Appears in 1 contract

Sources: Credit and Guaranty Agreement (American Airlines, Inc.)

UCC Financing Statements. Each Pledgor hereby irrevocably authorizes Collateral Agent at any time and from time to time to file in any relevant jurisdiction any financing statements (including fixture filings), continuation statements, and amendments thereto that contain the information required by Article 9 of the UCC of each applicable jurisdiction for the filing of any financing statement or amendment, including (i) whether the Pledgor is an organization, the type of organization and any organizational identification number issued to such Pledgor and (ii) in the case of a financing statement filed as a fixture filing, a sufficient description of the real property to which such Security Agreement Collateral relates.

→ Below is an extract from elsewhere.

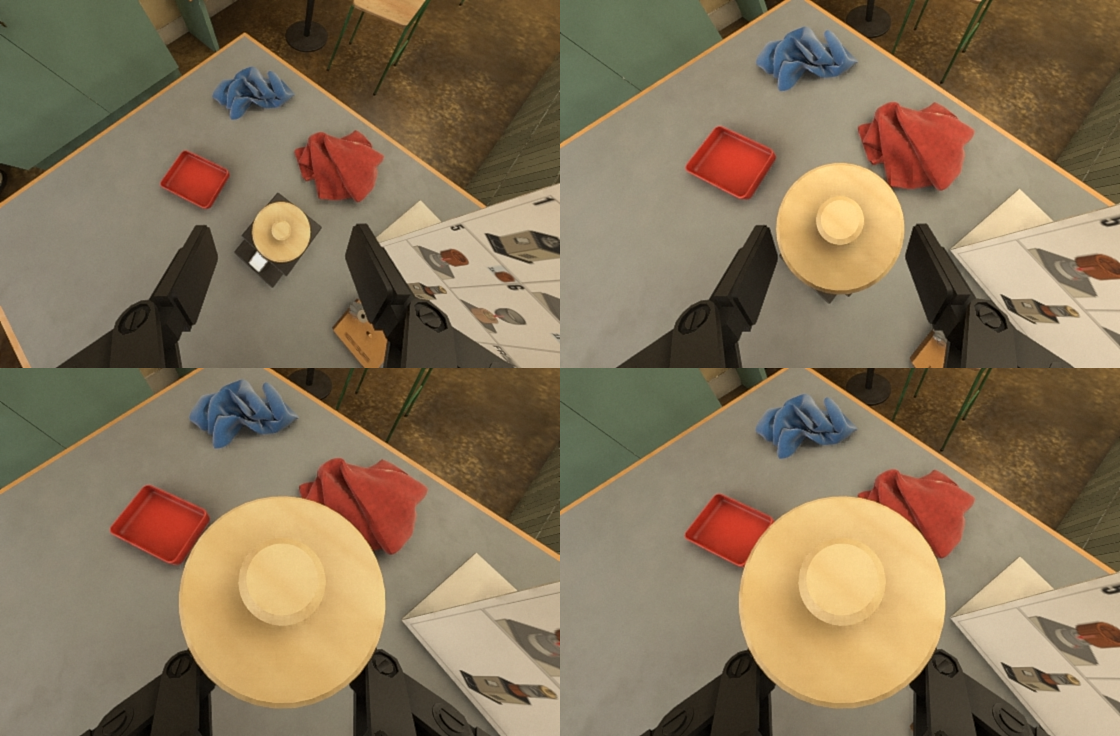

The Pledgor agrees to provide such information to Collateral Agent promptly upon request. Such financing statements or amendments may describe the Security Agreement Collateral as "all assets" or "all personal property, whether now owned or hereafter acquired," or in any other manner that Collateral Agent, in its sole discretion, deems necessary, advisable or prudent to ensure the perfection of the security interests granted hereunder. Each Pledgor hereby ratifies its authorization for Collateral Agent to file in any relevant jurisdiction any financing statements or amendments thereto if filed prior to the date hereof.